ÇEVRENİN NE DÜŞÜNDÜĞÜ UMURUNDA OLMAMALI
Bazı oyuncuların kuralları var. Şunu yapmam, bunu etmem diyorlar. Bu mesleğin doğası gereği ters bir durum değil mi? Oyuncunun kuralları olabilir mi?
- Olmaz, olamaz. Bu bana da çok saçma geliyor. Böyle bir otosansür olmamalı. Bizim işimiz hayatı anlatmak. Oyuncu olarak inandırıcı, gerçek olmak zorundasın. Nasıl ki bir yemek pişirme sahnesinde inandırıcı olmak durumundaysan, sevişme sahnesinde de inandırıcı olman gerekiyor. Böyle şeyler, kurallar falan duyunca tepem atıyor. Tabii ki bir aksiyon-reaksiyon durumu da var. Bu ülkede filmdeki tek bir öpüşme sahnesinden uzun uzun bahsedilebiliyor. Ama çevrenin ne düşündüğü oyuncunun umurunda olmamalı.
Yemek pişirme demişken... Evde yemek yapıyor musunuz? Mesela spagetti konusunda iddialı mısınız?
- Yemek yapmayı çok severim. Türk veya İtalyan yemekleri diye ayırmam.

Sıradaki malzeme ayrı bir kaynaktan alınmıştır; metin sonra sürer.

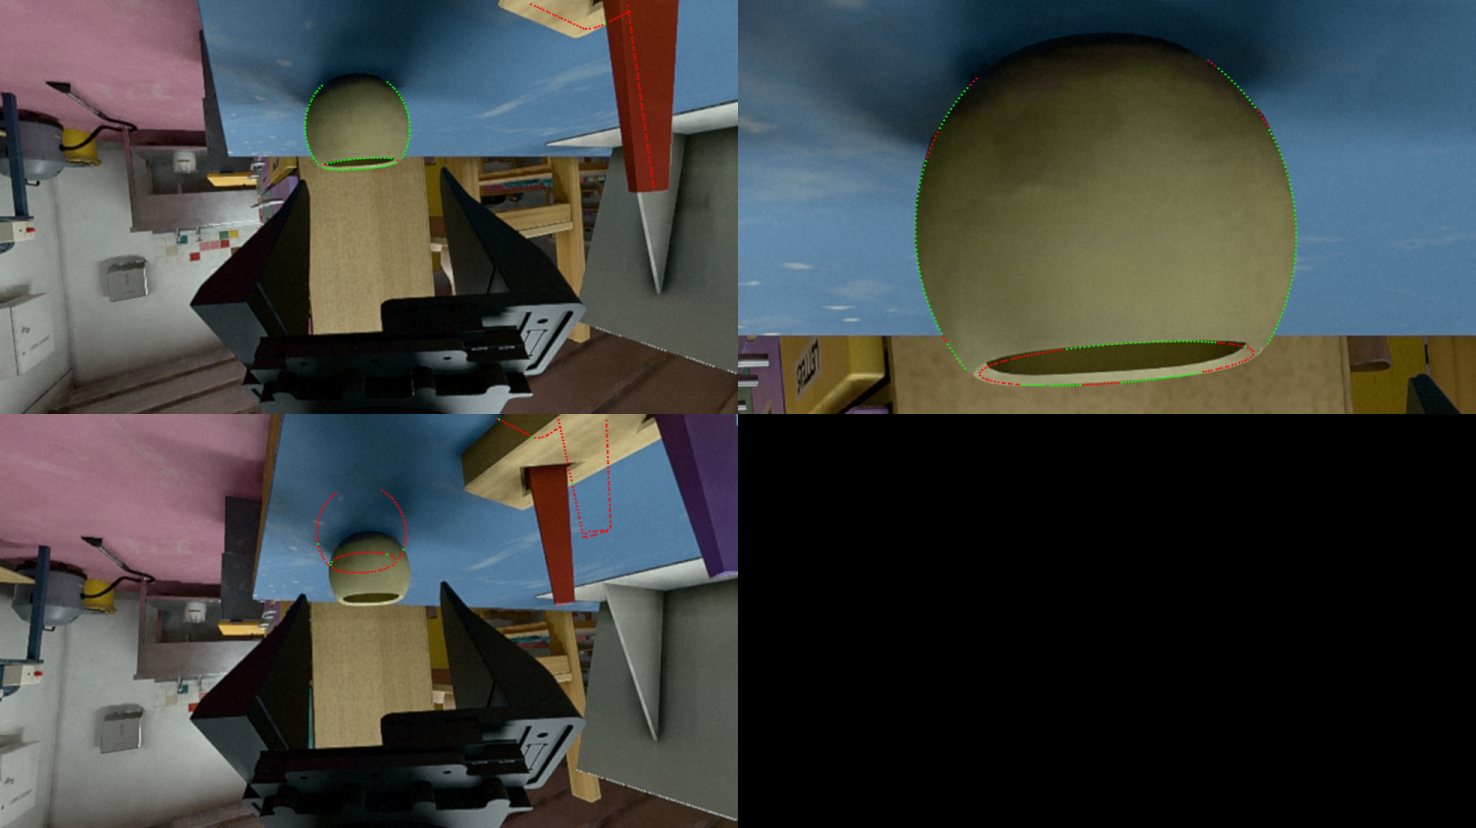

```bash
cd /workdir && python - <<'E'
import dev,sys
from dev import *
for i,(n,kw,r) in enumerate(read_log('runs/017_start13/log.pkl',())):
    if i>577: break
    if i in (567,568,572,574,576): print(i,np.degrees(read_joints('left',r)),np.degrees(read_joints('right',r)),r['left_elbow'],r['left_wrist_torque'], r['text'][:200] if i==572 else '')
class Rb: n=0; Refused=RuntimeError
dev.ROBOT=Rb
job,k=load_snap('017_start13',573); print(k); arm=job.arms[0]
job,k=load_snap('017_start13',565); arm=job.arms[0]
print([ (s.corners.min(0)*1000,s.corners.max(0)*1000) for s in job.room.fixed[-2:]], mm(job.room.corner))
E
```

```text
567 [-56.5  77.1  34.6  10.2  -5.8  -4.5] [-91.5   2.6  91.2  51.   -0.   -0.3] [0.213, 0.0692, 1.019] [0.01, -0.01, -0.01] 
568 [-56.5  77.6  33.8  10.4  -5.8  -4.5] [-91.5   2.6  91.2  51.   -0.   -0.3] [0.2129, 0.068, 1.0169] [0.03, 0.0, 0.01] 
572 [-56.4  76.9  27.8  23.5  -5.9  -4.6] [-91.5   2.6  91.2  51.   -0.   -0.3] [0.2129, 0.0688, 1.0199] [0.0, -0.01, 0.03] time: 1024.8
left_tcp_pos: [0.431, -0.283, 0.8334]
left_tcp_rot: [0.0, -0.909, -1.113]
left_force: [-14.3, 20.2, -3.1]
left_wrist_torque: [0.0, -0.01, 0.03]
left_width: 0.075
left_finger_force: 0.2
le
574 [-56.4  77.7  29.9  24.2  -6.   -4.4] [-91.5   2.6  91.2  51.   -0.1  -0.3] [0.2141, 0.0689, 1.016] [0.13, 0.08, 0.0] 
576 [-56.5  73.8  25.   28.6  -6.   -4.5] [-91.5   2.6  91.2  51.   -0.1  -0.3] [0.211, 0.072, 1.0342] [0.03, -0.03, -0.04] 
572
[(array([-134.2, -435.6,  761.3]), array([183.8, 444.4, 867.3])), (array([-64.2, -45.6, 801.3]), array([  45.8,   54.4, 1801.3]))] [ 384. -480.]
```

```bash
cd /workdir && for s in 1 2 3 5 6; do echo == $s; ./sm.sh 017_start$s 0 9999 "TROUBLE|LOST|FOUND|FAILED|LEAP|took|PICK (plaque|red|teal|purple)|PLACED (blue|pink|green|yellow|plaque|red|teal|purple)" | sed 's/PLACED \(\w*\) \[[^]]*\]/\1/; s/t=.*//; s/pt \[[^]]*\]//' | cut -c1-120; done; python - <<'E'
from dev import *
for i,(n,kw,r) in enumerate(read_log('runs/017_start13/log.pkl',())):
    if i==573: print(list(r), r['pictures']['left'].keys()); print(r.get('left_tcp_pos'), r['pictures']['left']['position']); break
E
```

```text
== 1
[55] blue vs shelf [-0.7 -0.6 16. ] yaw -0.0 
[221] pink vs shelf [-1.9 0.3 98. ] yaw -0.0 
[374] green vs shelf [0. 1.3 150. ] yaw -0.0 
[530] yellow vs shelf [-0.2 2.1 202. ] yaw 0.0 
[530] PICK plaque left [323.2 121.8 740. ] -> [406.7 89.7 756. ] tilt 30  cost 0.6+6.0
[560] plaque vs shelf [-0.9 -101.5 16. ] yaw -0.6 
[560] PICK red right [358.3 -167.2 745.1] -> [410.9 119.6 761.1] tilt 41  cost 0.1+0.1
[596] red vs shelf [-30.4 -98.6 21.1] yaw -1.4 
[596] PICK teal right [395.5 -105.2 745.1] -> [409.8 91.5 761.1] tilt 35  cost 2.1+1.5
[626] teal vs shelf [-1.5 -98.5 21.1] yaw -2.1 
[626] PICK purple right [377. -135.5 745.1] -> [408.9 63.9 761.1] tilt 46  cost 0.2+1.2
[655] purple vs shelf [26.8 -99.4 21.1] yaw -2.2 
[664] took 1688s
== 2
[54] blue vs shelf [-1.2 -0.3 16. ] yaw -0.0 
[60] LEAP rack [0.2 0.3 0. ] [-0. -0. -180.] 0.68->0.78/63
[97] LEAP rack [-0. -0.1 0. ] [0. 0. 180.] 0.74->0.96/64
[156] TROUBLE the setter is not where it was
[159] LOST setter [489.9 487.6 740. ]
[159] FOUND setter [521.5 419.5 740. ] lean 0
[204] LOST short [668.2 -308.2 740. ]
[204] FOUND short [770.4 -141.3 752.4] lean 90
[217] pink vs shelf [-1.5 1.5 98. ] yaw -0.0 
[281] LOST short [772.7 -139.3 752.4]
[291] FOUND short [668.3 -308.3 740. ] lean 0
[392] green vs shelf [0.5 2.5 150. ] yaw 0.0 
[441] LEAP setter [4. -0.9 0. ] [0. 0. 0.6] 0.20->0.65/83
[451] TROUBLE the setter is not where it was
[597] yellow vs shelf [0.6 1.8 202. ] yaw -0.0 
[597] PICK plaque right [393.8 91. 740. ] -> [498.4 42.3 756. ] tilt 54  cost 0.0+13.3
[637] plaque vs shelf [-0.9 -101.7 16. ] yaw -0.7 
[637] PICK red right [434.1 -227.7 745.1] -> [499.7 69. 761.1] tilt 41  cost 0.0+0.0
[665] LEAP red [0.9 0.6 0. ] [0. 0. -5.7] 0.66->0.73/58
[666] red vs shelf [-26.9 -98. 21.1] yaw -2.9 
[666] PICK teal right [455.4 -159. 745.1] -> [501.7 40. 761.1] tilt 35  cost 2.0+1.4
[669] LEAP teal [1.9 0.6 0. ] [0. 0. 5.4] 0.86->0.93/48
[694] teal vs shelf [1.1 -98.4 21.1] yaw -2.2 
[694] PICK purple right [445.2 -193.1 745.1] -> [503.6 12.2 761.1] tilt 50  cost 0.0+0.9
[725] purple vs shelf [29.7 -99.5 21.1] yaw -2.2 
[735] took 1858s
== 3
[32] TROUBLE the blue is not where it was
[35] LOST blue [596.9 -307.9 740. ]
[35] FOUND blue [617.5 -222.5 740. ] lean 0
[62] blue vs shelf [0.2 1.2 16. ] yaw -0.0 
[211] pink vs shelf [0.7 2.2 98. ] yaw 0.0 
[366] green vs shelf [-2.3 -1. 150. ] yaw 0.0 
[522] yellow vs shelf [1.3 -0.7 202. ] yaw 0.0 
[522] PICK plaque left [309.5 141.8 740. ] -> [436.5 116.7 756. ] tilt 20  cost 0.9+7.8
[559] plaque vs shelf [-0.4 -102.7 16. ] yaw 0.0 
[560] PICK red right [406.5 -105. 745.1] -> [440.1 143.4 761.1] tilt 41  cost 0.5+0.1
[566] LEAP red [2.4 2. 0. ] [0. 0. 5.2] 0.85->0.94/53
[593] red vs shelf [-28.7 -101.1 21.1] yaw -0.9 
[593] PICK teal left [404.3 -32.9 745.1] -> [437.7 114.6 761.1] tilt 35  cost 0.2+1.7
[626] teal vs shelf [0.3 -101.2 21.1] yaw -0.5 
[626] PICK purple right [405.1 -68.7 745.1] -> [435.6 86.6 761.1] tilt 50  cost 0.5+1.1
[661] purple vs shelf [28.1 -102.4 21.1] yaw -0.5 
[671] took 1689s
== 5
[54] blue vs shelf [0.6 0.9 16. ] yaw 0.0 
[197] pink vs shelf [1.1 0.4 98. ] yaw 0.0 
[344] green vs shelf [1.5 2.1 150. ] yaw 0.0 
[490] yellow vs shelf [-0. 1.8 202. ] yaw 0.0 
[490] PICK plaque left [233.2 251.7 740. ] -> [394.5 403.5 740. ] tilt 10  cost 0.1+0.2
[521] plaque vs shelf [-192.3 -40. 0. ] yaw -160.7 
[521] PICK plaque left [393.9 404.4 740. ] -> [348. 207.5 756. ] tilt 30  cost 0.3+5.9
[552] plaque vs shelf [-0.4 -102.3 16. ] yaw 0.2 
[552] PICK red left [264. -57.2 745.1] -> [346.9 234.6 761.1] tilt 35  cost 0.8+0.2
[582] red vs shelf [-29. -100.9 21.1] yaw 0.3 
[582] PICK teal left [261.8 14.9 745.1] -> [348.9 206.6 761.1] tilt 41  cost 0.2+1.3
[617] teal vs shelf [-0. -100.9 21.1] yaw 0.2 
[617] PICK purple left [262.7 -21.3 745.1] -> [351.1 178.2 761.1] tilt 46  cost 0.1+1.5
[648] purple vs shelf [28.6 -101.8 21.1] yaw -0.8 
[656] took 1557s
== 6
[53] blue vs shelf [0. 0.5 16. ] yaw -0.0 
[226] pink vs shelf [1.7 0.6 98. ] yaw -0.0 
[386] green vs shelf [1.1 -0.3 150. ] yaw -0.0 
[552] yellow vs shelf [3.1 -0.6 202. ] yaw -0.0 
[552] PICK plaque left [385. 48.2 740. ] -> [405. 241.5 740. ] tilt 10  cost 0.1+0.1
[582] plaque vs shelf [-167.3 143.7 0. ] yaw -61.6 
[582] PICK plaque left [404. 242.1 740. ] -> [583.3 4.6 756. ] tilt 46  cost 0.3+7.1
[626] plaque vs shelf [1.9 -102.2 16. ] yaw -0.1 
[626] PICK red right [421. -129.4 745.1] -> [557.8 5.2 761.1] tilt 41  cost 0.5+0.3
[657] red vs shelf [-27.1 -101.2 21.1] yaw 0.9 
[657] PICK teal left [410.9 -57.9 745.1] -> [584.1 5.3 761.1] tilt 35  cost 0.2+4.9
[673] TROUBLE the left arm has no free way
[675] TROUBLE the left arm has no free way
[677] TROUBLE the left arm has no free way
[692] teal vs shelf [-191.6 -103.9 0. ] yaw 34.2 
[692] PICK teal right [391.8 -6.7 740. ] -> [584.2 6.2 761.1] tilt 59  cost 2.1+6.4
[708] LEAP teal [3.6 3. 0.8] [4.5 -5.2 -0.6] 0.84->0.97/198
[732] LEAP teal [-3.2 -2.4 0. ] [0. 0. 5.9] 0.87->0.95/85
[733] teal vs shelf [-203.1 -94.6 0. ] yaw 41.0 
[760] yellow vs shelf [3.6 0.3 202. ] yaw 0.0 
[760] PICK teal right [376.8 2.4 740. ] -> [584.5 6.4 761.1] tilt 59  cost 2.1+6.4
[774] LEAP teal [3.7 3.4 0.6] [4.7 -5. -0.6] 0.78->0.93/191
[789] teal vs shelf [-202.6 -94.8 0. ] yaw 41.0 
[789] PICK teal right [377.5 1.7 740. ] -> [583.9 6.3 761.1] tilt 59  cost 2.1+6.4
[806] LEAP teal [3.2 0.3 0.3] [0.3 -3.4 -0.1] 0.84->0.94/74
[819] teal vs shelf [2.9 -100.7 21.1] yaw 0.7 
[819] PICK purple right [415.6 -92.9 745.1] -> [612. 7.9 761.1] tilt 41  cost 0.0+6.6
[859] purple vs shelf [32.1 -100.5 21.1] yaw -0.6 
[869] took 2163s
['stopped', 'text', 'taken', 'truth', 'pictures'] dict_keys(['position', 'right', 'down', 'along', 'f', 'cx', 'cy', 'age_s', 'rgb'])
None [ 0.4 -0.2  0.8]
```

Annemden öğrendiğim birkaç çok iyi tarifim var. Bu zamana kadar makarna konusunda da çok şey öğrendim tabii. En iyi olduğum konu doğaçlama: Elimdeki malzemelerle iyi bir şeyler yaratmayı seviyorum.
ZAMANI DURDURMANIN SIRRI SAKİN, RAHAT VE MUTLU YAŞAM
Zaman sizin için durmuş gibi, dış görünüş olarak hiç değişmiyorsunuz. Kendinize çok mu iyi bakıyorsunuz yoksa bu doğanın lütfu mu?
- Galiba ikisi de. Gerçi kendime çok fazla baktığımı söyleyemem. Yüzüme peeling yapayım, krem süreyim gibi alışkanlıklarım yok. Ama sakin, rahat ve mutlu yaşamaya çalışıyorum. Yoksa herkesin karanlık bir tarafı var, hep söylerim. Benim de var. Sadece diğer taraflarıma göre yüzdesi daha düşük. O karanlık taraf ortaya çıkınca en çok etkilenenler, en yakınımdaki insanlar oluyor. Ben yine de bunun çok fazla olmamasına gayret ediyorum.